Newsletter Issue 49 RSS

Update on EENA Operations Committee

EENA Operations Committee has released the 'eCall TPSP and Emergency Services Authorities Agreement template', the 'Using and optimising GIS in an emergency response' and the 'SMS communication with PSAPs and EROs' operations documents.

'eCall TPSP and Emergency Services Authorities Agreement template'

Managing eCalls directly from cars and from Third Party Service Providers (TPSPs) will be a challenge in the coming months for all emergency service authorities. To that end, EENA has created an Agreement template between the aforementioned TPSPs and emergency services authorities, which will form the basis for informed discussions and negotiations between the two parties.

EENA believes that an agreement between both parties is needed in order to clearly establish procedures and requirements for how eCalls are handled by the TPSPs and how they are sent to the emergency services authorities.
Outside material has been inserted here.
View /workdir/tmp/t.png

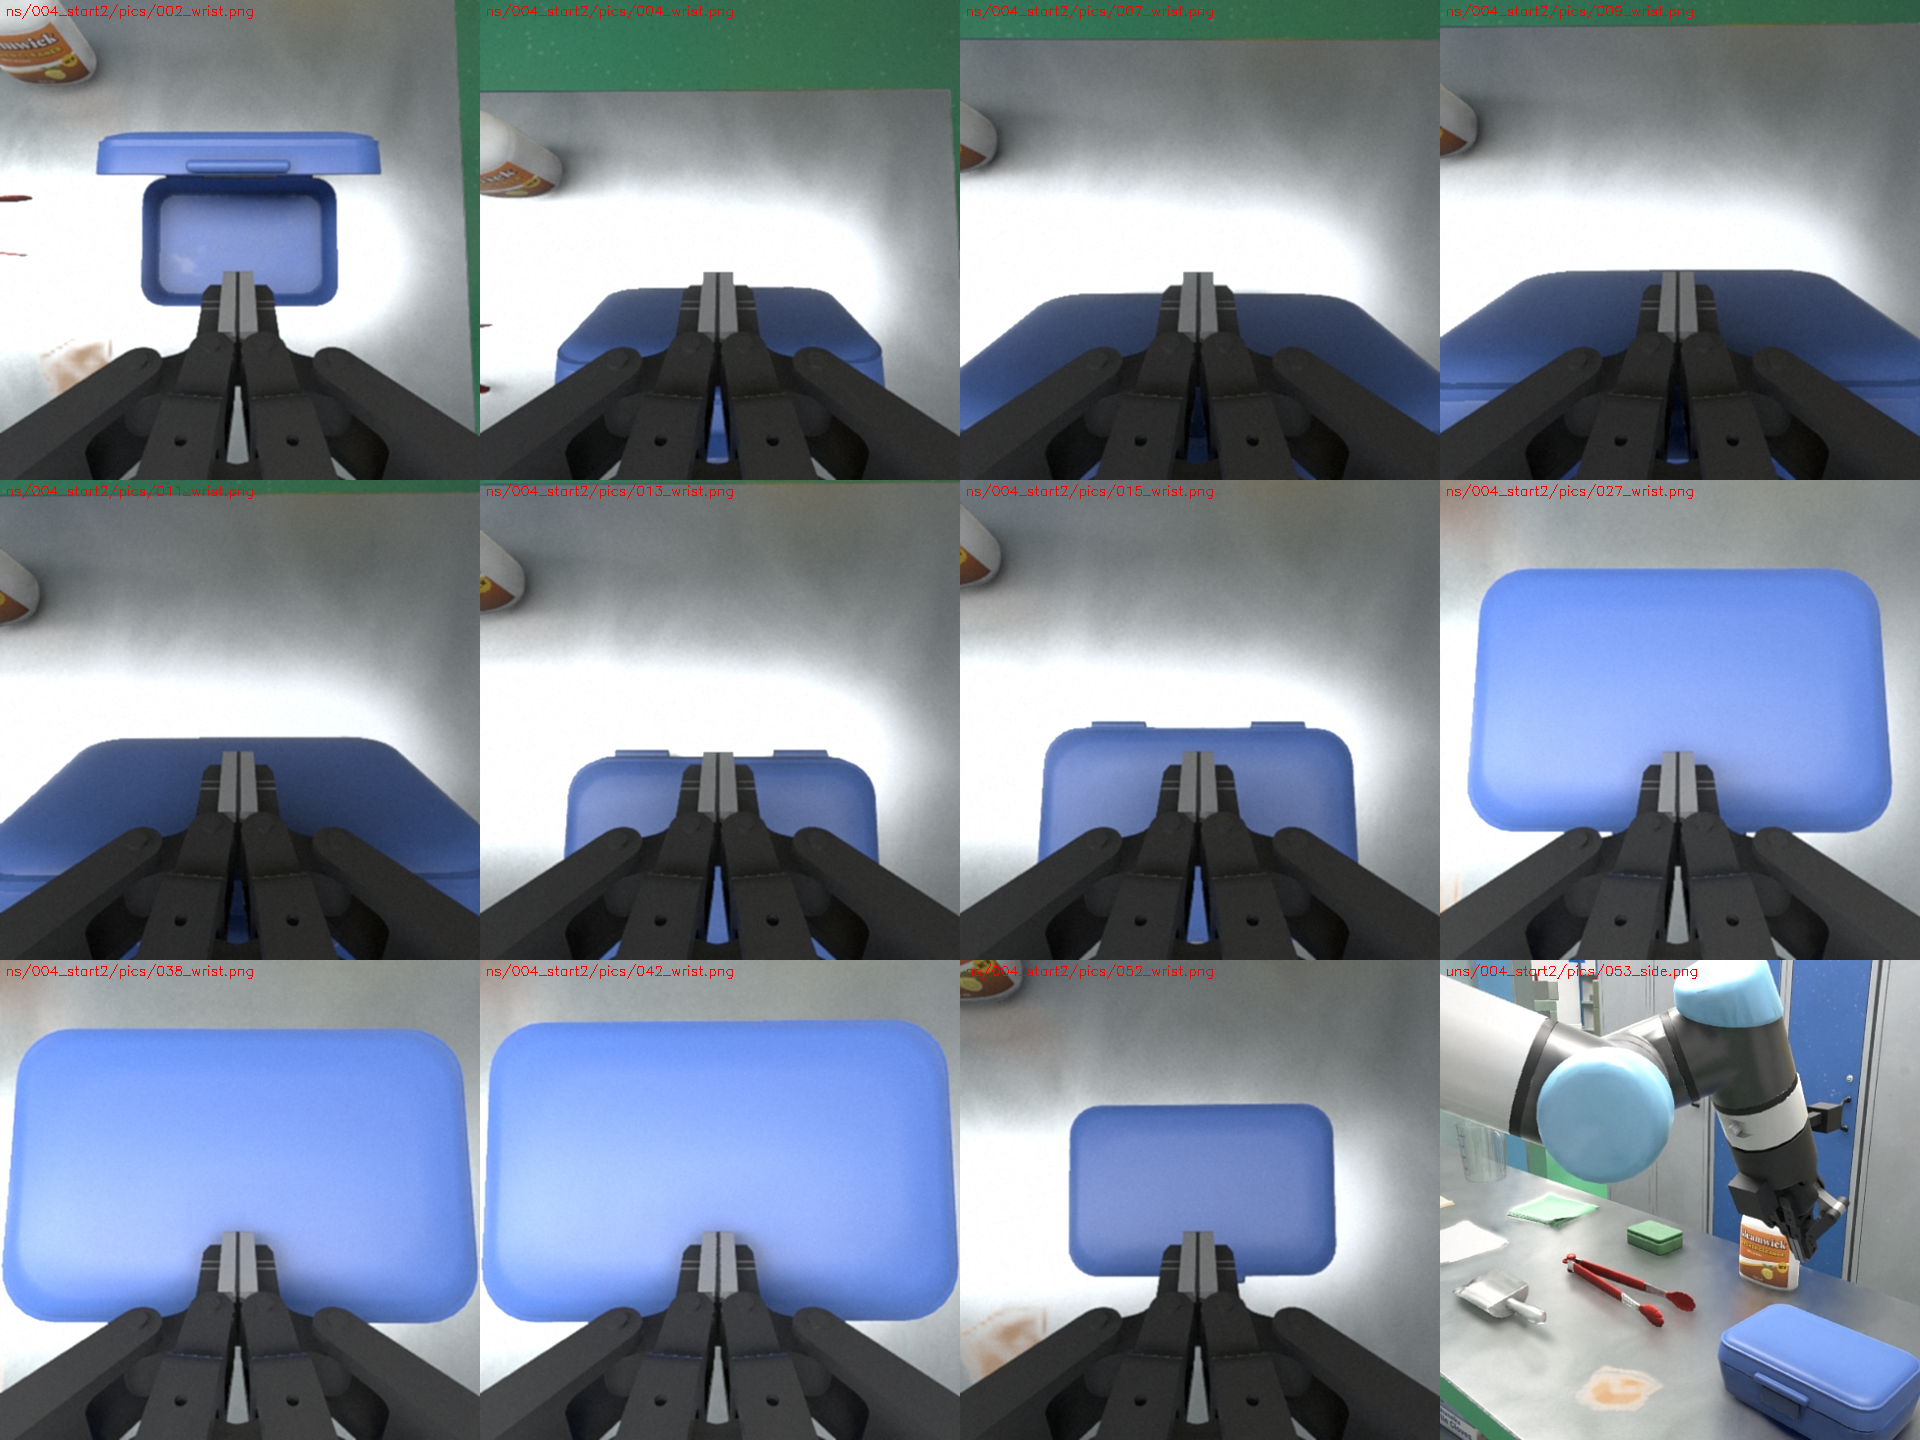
This document provides a template of the agreement to be signed by the authority in charge of emergency services and the TPSP. Key considerations have been given the responsibilities of both parties and whilst they may differ from Member State to Member State, there is sufficient flexibility in the template Agreement for any required changes.

EENA encourages the emergency service authorities to consider and use this reference document as the starting point for discussions and to begin this process at the earliest opportunity.

For more information, please click here.

To read the document, please click here.

'Using and optimising GIS in an emergency response'

Access to complete, credible, easy-to-use and timely information about geographical objects and factors, as well as their influence, are the prerequisites for making the right decisions when carrying out different tasks in different situations. By the development and introduction of technologies of geographic information systems (GIS technology), for the time being, non-spatial data received spatial meaning and significance.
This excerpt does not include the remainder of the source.